上場企業の事業売却数は最高、迫られる資本効率改善
20年のM&A市場は好調に滑り出したものの、政府が緊急事態宣言を発出した4月以降に失速の兆しが表れた。特に国境を越える海外案件が低迷。海外案件は147件と前年の196件から50件近く減少し、全M&Aに占める比率も17%と前年の23%から6ポイント低下した。
市場の逆境を支えたのが、企業の「選択と集中」の動きだ。ストライクの集計では、20年の上場企業による子会社・事業の売却は前年比35%増の285件とこの10年で最多。M&A件数のうち33%を占め、比率は過去10年で最高となった。特に昨年9月ころからは、コロナ禍での業績悪化に伴う事業売却が目立ってきている。
ニッセイ基礎研究所の井出真吾上席研究員は「コーポレートガバナンス・コード(企業統治指針)導入など、企業が資本効率の改善を迫られているなかでコロナ・ショックが発生した。これが企業の危機感を高め、事業の選択と集中を加速させた」と分析する。
2020年のM&A取引金額は「10兆円」超え
取引金額が年間10兆円の大台に乗せるのは2018年(13兆7836億円)、2016年(12兆1407億円)に続く3度目。
SBGによる英半導体設計大手アームの4.2兆円売却、セブン&アイによる米コンビニ3位スピードウェイの2.2兆円買収という巨大案件があったのが主因。日本企業が手がけるM&Aの金額ランキングとして、今回のSBGの案件は歴代2位、セブン&アイは5位にあたる。
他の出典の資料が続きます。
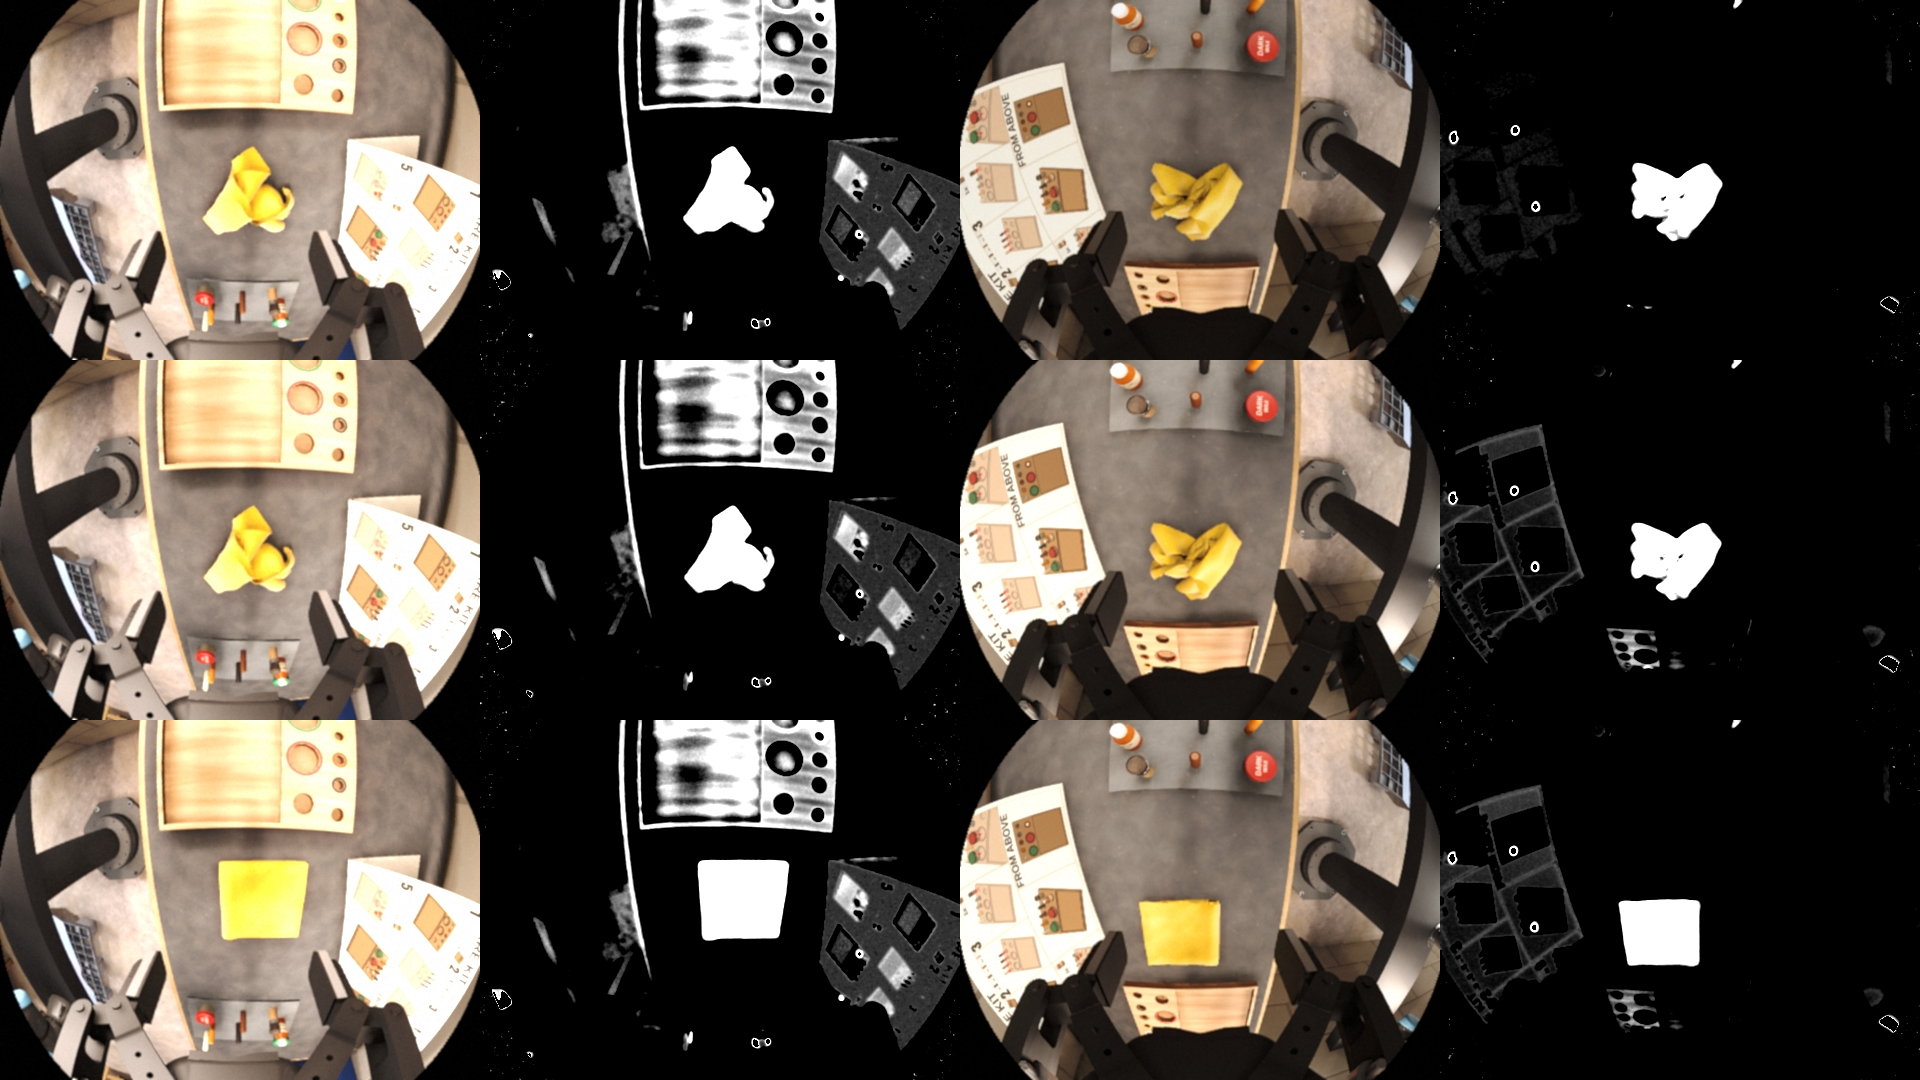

SBG、セブン&アイの案件を含めて取引金額100億円超の件数をみると、2020年は51件で、前年より17件減った。1件当たりの取引が高額になることの多い海外案件が減ったことが響いたとみられる。
2021年のM&A市場は「金利」がキーワードに
関係者の間では、21年も日銀の金融緩和を背景とした超低金利や企業の「選択と集中」の動きを背景に、M&A市場の活況は続くとの見方が多い。ただ、リスクがないわけではない。松井証券の窪田氏は「ワクチン普及などによりコロナ禍からの景気回復が進めば、急激に金利が上昇して株式市場やM&A市場に悪影響が及ぶ可能性がある」と懸念する。
日銀の黒田東彦総裁は上場投資信託(ETF)購入について「異例のオペレーション」としており、市場関係者の間では「いずれ政策が見直される」とみる向きがある。日銀が3月に予定する政策点検にからみ、長期金利操作の変動幅を拡大する可能性も取りざたされている。
米国でも1月に就任したバイデン大統領が目指す大規模な経済対策が実施されれば、財政赤字が急拡大し、金利が上昇するとの見方が多い。世界の主だった中央銀行による超金融緩和でこれまで極めて低く抑えられてきた金利が企業買収を支えてきただけに、今年のM&A市場を占う上では、債券市場の動きが大きな注目点になりそうだ。